The generate method returns a list of RequestOutput objects containing the generated text and other information.

Advanced Usage

Mixing Input Types

You can mix different input types in a single generation request:

py
prompts = [
    single_text_prompt_raw,
    single_text_prompt,
    single_tokens_prompt,
    enc_dec_prompt1,
    enc_dec_prompt2,
    enc_dec_prompt3
]

outputs = llm.generate(prompts, sampling_params)

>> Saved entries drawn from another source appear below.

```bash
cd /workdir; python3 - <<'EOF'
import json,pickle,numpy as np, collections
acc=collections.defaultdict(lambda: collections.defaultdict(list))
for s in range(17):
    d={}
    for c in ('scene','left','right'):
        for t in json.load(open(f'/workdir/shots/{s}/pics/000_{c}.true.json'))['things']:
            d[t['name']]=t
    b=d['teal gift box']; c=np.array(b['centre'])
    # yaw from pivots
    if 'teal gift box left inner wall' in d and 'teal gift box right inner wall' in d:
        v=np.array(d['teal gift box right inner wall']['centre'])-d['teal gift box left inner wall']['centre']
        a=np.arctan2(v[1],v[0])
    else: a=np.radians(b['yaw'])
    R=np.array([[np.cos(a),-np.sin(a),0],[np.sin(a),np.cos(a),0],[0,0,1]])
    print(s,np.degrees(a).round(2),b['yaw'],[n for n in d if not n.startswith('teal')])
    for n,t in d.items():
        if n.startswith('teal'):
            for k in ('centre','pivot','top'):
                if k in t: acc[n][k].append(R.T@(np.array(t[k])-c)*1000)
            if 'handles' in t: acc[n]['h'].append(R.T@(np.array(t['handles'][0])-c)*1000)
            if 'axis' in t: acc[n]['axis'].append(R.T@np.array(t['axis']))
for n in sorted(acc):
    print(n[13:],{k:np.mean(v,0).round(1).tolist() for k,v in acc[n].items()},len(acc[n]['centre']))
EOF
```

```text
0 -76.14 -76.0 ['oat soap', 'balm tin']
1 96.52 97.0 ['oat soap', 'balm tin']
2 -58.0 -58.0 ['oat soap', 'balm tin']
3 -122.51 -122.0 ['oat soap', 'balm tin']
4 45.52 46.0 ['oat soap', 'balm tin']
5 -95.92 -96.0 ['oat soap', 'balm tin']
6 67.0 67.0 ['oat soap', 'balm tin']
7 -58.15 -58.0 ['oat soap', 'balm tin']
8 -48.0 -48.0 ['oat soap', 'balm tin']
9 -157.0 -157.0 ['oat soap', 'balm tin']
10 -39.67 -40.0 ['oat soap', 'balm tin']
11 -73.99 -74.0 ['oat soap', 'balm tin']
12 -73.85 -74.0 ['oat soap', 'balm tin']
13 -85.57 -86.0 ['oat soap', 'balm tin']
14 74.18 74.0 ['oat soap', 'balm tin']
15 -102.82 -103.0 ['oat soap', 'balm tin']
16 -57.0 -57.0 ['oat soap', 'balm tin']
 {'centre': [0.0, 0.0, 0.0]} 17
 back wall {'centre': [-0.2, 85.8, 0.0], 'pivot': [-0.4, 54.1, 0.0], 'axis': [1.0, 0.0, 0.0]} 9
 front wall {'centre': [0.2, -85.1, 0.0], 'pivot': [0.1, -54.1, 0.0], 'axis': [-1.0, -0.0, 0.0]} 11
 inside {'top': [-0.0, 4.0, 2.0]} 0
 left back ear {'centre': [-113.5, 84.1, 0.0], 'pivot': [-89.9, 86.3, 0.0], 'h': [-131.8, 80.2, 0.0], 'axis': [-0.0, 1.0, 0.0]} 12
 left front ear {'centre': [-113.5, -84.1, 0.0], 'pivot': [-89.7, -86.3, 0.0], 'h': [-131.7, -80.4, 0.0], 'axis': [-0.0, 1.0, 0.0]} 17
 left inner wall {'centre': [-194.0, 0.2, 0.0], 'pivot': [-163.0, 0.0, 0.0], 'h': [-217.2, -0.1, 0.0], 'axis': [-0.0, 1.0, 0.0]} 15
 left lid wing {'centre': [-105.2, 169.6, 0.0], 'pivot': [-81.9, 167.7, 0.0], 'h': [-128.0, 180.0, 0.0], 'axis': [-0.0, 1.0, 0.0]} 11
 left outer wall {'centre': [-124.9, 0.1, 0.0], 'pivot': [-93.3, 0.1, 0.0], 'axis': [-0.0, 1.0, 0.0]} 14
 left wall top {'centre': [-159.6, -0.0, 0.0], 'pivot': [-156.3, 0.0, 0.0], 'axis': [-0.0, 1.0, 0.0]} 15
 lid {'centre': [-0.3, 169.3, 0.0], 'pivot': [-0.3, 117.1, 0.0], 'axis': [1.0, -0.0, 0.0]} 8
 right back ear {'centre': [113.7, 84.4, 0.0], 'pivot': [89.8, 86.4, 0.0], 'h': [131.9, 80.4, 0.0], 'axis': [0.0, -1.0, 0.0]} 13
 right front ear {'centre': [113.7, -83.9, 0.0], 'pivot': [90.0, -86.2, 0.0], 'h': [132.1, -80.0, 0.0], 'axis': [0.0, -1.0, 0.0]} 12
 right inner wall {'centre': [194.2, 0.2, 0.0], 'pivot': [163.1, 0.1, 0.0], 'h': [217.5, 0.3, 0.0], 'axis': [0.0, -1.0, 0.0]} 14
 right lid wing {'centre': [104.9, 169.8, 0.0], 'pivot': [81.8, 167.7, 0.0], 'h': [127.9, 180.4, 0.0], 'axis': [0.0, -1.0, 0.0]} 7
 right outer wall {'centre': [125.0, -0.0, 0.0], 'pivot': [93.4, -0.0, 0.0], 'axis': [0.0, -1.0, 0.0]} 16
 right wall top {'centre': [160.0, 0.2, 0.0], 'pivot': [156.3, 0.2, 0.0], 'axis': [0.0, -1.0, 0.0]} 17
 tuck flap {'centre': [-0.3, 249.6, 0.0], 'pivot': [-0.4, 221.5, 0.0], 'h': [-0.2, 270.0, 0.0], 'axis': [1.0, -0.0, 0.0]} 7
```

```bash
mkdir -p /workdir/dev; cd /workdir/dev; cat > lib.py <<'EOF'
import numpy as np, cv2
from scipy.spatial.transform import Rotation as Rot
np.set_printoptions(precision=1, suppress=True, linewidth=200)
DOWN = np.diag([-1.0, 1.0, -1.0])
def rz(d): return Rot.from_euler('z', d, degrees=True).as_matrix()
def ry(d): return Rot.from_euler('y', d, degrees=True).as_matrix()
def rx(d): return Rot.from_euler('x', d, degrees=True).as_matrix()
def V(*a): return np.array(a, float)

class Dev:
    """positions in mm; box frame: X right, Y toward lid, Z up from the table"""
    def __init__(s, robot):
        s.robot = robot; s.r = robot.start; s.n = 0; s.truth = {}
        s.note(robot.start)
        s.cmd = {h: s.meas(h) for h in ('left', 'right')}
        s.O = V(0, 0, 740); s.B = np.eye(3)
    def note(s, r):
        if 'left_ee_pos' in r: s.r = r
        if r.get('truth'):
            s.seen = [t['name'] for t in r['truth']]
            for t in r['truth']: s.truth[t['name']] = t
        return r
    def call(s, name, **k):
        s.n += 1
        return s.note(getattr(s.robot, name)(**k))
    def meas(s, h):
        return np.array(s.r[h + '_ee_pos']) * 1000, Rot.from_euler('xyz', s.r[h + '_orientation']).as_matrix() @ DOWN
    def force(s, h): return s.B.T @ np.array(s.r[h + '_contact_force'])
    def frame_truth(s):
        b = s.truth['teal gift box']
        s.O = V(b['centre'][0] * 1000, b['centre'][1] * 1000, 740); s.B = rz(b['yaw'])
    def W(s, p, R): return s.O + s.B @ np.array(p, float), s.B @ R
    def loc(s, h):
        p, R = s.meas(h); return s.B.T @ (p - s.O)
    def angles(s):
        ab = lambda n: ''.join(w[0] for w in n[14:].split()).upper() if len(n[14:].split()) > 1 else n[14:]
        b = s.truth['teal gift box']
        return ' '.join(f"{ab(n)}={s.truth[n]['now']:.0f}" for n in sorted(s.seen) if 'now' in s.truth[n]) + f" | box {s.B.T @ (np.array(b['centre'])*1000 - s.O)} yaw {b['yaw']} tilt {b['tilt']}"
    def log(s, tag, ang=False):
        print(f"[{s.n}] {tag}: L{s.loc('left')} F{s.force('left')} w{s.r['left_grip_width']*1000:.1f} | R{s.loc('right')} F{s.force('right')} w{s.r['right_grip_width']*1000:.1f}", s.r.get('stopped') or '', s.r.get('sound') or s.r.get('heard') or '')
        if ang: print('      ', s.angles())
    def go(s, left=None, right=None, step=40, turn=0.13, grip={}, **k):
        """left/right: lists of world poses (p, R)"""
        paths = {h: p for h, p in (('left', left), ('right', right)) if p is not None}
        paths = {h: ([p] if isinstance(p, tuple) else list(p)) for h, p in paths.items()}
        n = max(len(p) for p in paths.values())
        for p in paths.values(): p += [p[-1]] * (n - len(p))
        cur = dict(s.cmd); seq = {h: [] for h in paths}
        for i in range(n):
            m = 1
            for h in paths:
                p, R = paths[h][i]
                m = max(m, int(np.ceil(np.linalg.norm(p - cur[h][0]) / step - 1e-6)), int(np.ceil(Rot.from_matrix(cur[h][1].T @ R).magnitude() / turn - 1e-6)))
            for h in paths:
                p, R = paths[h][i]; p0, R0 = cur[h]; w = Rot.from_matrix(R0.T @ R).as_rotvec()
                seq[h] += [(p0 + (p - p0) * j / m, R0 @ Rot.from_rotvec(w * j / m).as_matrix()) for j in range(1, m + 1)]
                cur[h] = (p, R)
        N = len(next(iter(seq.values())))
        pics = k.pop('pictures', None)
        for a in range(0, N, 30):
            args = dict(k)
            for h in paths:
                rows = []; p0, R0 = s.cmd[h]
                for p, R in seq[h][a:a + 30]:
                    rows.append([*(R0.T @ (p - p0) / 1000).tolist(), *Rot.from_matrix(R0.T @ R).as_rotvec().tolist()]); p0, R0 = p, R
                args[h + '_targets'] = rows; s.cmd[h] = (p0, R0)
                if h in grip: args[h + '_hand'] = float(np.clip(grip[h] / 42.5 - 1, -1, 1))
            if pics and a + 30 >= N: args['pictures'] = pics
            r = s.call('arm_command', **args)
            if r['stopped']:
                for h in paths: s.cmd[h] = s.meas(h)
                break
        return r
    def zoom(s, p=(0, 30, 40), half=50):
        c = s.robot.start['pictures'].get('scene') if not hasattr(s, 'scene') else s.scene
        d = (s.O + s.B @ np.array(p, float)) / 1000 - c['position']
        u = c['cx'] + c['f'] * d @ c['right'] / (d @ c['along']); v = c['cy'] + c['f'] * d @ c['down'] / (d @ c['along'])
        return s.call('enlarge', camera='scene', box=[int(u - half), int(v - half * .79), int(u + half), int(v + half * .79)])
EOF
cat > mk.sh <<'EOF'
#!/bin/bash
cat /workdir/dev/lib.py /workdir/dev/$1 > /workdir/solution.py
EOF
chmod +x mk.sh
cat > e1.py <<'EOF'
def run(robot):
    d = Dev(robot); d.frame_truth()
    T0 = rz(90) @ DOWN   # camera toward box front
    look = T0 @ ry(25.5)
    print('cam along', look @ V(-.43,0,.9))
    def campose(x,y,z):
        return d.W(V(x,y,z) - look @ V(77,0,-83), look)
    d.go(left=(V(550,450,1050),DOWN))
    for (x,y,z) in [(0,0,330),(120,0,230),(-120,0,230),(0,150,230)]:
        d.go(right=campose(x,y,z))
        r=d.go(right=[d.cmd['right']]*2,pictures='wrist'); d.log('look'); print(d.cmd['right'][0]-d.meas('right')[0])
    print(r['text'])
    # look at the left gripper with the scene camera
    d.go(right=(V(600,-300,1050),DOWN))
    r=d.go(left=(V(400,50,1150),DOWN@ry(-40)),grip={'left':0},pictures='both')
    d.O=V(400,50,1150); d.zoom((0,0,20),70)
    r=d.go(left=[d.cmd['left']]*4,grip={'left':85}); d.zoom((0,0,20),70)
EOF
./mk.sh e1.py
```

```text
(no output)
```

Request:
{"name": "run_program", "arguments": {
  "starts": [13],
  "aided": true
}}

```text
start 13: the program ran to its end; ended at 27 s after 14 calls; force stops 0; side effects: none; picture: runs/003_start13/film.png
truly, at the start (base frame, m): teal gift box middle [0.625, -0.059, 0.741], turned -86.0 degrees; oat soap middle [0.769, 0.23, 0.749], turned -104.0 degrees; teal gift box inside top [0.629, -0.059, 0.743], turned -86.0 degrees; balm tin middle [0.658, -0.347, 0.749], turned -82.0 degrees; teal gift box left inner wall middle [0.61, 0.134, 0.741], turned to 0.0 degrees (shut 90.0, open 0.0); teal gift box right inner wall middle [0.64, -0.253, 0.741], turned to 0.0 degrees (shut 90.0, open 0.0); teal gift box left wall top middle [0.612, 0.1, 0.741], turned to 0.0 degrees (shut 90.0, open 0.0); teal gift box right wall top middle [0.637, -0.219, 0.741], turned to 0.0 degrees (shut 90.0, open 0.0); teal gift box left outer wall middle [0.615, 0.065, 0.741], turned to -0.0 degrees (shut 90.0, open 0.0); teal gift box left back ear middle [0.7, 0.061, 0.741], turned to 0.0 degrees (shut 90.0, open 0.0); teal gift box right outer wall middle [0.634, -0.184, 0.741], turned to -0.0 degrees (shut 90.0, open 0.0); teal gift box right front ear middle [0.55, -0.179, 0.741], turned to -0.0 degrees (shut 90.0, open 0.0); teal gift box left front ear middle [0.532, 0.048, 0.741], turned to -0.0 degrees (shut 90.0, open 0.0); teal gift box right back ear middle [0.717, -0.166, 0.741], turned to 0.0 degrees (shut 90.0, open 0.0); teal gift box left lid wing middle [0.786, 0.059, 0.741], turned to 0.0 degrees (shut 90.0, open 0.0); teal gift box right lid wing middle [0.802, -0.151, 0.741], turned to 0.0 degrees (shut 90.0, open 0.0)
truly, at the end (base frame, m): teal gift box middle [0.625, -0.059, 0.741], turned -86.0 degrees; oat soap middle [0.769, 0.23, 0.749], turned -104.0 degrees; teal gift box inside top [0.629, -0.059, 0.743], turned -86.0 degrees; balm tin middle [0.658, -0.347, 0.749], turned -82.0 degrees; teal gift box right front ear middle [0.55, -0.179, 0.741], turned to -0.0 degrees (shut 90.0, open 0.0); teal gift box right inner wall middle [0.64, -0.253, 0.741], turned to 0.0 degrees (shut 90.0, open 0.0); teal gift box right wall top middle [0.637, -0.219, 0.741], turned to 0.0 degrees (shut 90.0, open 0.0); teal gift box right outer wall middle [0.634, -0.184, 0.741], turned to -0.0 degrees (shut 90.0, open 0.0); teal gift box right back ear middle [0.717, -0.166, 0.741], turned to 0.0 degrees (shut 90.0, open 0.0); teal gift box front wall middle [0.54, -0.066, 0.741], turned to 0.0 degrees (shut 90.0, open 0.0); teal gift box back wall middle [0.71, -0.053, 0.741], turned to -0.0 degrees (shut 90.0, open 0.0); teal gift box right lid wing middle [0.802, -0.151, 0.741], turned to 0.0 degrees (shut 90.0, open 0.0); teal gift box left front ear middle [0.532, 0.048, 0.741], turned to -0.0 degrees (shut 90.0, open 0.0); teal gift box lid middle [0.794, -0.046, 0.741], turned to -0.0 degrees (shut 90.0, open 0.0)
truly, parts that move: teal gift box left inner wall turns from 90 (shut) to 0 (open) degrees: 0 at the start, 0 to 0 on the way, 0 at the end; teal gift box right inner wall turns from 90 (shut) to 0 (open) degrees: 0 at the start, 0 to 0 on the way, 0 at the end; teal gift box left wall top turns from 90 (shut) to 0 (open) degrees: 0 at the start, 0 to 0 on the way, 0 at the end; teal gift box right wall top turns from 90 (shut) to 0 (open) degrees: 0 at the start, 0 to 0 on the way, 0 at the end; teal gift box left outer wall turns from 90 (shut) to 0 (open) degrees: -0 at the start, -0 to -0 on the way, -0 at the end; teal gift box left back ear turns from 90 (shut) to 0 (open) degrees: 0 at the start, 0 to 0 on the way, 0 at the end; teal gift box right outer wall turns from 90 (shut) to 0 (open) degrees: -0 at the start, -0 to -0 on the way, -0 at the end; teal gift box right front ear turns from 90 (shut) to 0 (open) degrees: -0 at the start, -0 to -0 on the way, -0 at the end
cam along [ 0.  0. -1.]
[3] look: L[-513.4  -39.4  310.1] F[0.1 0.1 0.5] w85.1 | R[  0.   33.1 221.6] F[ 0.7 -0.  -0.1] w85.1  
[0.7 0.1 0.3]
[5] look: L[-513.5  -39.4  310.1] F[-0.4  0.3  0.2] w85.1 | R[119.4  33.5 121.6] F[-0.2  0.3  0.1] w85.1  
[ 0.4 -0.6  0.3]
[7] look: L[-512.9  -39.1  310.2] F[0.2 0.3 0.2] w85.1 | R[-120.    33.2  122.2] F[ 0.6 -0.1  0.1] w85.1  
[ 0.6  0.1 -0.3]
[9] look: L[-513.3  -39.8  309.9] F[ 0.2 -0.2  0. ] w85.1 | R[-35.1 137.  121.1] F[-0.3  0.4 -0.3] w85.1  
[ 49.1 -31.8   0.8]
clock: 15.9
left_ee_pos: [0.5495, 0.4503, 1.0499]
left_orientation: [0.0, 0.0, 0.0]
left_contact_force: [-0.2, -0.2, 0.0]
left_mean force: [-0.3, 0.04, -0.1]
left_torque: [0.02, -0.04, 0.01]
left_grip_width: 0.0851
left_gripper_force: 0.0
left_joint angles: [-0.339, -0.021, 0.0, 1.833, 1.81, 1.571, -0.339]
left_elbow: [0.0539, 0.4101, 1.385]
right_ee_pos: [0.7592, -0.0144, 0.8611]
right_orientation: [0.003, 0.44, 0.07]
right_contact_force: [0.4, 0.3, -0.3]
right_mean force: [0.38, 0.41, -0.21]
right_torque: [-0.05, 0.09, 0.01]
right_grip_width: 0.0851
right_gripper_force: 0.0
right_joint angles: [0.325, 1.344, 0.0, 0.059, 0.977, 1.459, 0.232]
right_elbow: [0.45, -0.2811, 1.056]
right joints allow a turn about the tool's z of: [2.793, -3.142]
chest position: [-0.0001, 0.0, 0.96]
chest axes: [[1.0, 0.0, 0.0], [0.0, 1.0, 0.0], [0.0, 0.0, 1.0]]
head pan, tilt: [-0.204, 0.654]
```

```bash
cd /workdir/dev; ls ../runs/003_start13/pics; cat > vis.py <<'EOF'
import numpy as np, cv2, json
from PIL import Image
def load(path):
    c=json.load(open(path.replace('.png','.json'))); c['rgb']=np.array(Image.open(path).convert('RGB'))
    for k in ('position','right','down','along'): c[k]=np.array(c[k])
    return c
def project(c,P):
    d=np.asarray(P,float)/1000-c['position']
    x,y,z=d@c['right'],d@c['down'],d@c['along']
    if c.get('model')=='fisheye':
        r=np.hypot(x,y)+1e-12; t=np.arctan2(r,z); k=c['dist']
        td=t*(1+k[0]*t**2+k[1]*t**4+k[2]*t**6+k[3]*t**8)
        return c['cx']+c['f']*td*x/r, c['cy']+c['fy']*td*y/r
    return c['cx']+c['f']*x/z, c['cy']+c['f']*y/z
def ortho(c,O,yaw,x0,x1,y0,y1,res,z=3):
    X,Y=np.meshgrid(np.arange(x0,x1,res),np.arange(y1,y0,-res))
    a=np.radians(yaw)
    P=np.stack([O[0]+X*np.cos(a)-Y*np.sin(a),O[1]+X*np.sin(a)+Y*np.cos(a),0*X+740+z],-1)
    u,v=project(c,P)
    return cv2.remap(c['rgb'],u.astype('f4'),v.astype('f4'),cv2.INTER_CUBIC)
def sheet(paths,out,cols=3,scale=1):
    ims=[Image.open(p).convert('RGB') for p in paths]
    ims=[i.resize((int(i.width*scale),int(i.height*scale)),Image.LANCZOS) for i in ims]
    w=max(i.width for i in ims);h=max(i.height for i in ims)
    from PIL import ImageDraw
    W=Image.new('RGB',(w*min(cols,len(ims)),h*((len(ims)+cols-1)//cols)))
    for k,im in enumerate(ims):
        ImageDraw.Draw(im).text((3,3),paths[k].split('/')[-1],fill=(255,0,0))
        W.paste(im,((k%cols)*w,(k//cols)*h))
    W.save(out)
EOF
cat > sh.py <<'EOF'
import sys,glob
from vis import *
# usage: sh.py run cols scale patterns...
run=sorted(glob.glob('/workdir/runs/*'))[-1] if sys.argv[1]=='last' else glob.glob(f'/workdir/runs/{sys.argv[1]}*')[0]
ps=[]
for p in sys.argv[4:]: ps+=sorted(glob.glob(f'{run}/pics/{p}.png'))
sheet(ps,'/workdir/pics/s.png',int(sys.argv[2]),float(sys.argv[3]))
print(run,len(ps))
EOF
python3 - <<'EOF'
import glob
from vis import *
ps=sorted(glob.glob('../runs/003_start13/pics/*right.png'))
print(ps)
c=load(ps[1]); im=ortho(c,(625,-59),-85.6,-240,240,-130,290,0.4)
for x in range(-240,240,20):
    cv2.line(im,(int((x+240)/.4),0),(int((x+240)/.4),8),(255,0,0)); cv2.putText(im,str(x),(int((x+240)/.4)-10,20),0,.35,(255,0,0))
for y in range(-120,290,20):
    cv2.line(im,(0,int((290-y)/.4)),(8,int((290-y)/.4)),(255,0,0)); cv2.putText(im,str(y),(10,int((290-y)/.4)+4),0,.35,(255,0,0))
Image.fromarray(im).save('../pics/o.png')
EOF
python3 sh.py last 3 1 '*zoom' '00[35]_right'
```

Batching Encoder and Decoder Prompts

For efficient processing of multiple encoder-decoder pairs, use the zip_enc_dec_prompt_lists helper function:

py
from aphrodite.common.utils import zip_enc_dec_prompt_lists

zipped_prompt_list = zip_enc_dec_prompt_lists(
    ['An encoder prompt', 'Another encoder prompt'],
    ['A decoder prompt', 'Another decoder prompt']
)

Accessing Generated Text

After generation, you can access the generated text and other information from the RequestOutput objects:

py
for output in outputs:
    prompt = output.prompt
    encoder_prompt = output.encoder_prompt
    generated_text = output.outputs[0].text
    print(f"Encoder prompt: {encoder_prompt!r}, "
          f"Decoder prompt: {prompt!r}, "
          f"Generated text: {generated_text!r}")

API Reference

LLM Class

The LLM class in the aphrodite.endpoints.llm module is the main interface for working with both decoder-only and encoder-decoder models.

Key methods:

  • __init__(self, model: str, ...): Initialize an LLM instance with the specified model.
  • generate(self, prompts: Union[PromptInputs, Sequence[PromptInputs]], ...): Generate text based on the given prompts and sampling parameters.

Input Types

  • TextPrompt: Represents a text prompt.
  • TokensPrompt: Represents a tokenized prompt.
  • ExplicitEncoderDecoderPrompt: Represents an explicit encoder-decoder prompt pair.

RequestOutput

The RequestOutput class in the aphrodite.common.outputs module contains the results of a generation request.

Key attributes:

  • prompt: The input (decoder prompt for encoder-decoder models).
  • encoder_prompt: The encoder prompt for encoder-decoder models.
  • outputs: A list of CompletionOutput objects containing the generate text and other information.

For detailed info on these classes and their methods, please refer to the source code.